Today I brought my bike to the shop. When your bike seat falls off, it's time to consider some maintanence. Not to mention the badly crippled front brake, or the derailer that won't.

Then I bought a new computer chair, as my old clunky one self-destructed this week. Mmm, full back support, arm support, and cushioning can sure make me happier.

I posted quite a bit to debian-boot about redesigning and rewriting the debian installer. I'll be leading the boot-floppies team for woody. Oy vey.

Scottyp wrote about all the steps it takes to update an open source package. I empathize -- I've spent about 3 years cutting the steps of the process down to the bare minimum, since I make 1.5 releases on average per day, of one thing or another. I guess I will describe my process:

  • Hack, test, hack, test
  • Document changes in changelog, via a program that incerements the release number too.
  • Run build script.
  • Run "release" script, which automatically:
    • Makes sure cvs is up-to-date, or runs cvs update and bombs for me to fix it.
    • Checks in my changes, using the most recent changelog as the commit message.
    • Uploads packages to several places, including the debian upload queue.
    • Runs optional (plugin) code in package, that updates files that are included on the package's home page, to update the version, etc.
  • (Sometimes, but rarely, announce to freshmeat, or other places.)
  • (Wait for debian upload queue to process, which automatically closes any bugs I fixed in this version, and announces the package to a debian mailing list.)

This is a lot shorter -- consisting in the general case of just 4 steps, 2 completly automated -- mainly because most of my work goes into debian, and the upload queue for that is mostly automated and includes buig closing, announcements, etc. Perhaps other systems (including sourceforge) have something to learn from it..
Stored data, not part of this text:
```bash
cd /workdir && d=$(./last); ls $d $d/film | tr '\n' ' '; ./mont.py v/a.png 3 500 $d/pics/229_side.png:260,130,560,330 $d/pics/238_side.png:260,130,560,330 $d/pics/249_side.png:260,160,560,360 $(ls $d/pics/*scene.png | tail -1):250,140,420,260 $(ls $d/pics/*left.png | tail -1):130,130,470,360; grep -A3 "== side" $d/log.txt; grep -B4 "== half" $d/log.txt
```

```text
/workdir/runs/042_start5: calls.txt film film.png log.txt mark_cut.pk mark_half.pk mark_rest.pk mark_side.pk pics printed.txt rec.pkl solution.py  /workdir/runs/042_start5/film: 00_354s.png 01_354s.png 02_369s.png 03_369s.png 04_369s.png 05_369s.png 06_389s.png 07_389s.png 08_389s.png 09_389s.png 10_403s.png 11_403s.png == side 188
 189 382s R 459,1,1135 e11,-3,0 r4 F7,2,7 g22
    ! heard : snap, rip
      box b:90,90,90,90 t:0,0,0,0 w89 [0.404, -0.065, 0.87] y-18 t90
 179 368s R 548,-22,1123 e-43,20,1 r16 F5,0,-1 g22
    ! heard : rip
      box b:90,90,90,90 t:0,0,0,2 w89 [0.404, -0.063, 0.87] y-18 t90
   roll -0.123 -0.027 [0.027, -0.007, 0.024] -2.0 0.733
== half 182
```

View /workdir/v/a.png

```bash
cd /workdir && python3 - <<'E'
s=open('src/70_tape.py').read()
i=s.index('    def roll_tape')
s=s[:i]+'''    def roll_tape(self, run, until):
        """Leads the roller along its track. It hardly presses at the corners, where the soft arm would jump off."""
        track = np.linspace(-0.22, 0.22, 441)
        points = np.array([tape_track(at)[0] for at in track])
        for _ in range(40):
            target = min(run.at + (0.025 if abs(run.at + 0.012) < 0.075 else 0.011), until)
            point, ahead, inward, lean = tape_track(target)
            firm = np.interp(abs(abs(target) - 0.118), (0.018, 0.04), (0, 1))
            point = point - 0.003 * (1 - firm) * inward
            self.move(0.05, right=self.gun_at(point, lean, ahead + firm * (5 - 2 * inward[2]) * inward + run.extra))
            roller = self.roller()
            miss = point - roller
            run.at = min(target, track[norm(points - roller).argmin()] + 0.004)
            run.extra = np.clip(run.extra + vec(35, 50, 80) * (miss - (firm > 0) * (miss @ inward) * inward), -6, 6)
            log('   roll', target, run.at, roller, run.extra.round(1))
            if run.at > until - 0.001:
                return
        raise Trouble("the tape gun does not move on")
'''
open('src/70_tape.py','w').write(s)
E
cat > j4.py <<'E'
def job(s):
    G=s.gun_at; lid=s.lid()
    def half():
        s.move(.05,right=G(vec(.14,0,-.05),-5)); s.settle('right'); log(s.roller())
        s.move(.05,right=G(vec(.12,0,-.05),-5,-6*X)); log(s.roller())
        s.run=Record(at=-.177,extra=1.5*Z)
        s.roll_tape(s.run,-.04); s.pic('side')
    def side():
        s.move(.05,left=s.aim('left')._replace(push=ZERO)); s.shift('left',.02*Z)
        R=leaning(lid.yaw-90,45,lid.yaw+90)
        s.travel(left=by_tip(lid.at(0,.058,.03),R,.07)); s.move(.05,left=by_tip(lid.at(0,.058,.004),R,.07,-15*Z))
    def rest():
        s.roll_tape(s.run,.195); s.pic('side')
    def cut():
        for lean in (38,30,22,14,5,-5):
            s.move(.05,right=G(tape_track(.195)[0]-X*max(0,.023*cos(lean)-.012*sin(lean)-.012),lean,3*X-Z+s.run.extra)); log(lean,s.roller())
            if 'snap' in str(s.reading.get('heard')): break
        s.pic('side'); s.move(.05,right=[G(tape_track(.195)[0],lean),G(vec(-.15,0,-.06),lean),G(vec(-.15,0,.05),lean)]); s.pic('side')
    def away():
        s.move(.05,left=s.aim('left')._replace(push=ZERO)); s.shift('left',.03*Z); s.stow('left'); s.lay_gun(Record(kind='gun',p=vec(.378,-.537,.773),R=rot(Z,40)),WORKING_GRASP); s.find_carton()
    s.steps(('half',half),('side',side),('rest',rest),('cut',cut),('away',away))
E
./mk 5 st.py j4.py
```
I hope in the future we can further streamline the debian package release process until it consists of just a cvs commit, and a tag, with building, etc all happening automatically elsewhere.

Posted
advogato 44-2000-06-29-00-00

I've been reading up lately on natural forms of building construction, especially Cob. It's like hacking housing -- you build it yourself, from the ground up, using common materials like clay and straw. And when you're done, you know everything that went into your building and how it fit together.

Unfortunatly, building a Cob house is impractical in my 1/4 postage-stamp size, paved, back yard. Oh well, maybe later.

On the computer side, I've been working on building custom debian cd's, and not much else. 6 hour compile/test/debug cycles suck.